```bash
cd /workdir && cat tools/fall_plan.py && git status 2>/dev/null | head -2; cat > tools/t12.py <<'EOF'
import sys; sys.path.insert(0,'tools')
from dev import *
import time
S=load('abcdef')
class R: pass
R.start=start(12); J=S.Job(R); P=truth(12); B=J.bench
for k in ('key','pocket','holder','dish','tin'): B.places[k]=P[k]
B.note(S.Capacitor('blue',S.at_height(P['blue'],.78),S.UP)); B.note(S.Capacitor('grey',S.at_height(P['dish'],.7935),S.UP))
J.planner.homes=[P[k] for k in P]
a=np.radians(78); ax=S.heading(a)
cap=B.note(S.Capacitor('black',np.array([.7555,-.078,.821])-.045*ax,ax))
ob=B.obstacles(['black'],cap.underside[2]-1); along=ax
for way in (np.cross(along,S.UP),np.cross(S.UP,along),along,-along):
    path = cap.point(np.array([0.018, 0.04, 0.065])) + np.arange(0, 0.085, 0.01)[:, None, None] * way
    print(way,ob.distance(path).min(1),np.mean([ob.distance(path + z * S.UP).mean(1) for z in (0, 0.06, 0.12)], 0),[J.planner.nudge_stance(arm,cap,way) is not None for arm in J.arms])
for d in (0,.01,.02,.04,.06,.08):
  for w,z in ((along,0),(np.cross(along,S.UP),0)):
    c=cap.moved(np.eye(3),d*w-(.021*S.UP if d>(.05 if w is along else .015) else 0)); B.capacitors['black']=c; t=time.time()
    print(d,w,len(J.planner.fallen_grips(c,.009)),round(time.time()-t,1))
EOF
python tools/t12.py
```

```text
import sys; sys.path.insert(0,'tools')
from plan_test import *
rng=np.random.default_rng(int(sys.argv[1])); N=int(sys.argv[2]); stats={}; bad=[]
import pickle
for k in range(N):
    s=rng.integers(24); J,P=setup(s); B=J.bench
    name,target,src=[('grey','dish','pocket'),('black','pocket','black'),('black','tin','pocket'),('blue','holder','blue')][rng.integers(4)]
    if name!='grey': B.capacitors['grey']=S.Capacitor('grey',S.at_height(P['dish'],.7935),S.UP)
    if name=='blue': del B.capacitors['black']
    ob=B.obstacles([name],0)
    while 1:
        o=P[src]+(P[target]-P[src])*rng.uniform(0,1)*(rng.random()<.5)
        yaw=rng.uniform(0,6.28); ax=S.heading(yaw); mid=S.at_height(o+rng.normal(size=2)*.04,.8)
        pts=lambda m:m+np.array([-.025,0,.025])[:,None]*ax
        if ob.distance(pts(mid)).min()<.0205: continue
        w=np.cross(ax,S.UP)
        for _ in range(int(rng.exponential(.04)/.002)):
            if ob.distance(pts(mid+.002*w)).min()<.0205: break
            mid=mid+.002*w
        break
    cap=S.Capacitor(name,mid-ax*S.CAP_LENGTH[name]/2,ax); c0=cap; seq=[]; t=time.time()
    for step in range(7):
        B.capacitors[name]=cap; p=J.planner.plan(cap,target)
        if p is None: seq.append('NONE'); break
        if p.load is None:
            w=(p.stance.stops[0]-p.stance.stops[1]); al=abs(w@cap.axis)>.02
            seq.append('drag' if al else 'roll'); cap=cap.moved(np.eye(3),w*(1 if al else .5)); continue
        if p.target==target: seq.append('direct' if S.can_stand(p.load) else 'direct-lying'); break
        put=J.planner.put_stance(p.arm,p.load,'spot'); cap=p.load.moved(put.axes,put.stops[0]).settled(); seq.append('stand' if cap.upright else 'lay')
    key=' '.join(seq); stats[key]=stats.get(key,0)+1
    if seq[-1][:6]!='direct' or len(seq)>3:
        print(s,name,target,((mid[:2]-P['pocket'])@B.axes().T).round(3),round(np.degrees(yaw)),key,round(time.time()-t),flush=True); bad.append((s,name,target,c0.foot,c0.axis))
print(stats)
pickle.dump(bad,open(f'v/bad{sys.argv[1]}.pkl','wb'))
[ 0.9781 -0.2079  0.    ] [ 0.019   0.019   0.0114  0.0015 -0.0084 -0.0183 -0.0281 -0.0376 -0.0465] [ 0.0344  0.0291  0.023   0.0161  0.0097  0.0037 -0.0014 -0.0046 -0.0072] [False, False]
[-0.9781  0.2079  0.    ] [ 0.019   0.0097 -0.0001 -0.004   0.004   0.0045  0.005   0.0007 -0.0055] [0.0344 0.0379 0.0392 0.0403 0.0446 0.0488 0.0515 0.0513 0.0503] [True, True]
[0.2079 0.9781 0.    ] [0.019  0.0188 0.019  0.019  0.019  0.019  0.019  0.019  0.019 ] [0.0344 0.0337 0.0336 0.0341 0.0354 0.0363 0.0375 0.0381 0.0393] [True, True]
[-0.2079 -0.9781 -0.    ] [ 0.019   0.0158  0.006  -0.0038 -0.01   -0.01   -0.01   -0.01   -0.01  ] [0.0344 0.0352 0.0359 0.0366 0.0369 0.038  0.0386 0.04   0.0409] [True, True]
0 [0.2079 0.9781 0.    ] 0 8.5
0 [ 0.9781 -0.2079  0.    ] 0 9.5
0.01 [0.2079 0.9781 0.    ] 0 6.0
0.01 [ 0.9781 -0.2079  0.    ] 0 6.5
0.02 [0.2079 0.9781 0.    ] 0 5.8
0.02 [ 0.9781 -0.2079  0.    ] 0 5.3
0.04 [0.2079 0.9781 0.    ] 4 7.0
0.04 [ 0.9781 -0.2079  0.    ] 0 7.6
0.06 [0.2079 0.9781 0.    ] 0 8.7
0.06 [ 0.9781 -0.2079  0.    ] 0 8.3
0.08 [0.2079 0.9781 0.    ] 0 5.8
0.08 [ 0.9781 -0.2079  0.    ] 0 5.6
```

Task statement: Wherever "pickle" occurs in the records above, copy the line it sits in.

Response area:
import pickle
pickle.dump(bad,open(f'v/bad{sys.argv[1]}.pkl','wb'))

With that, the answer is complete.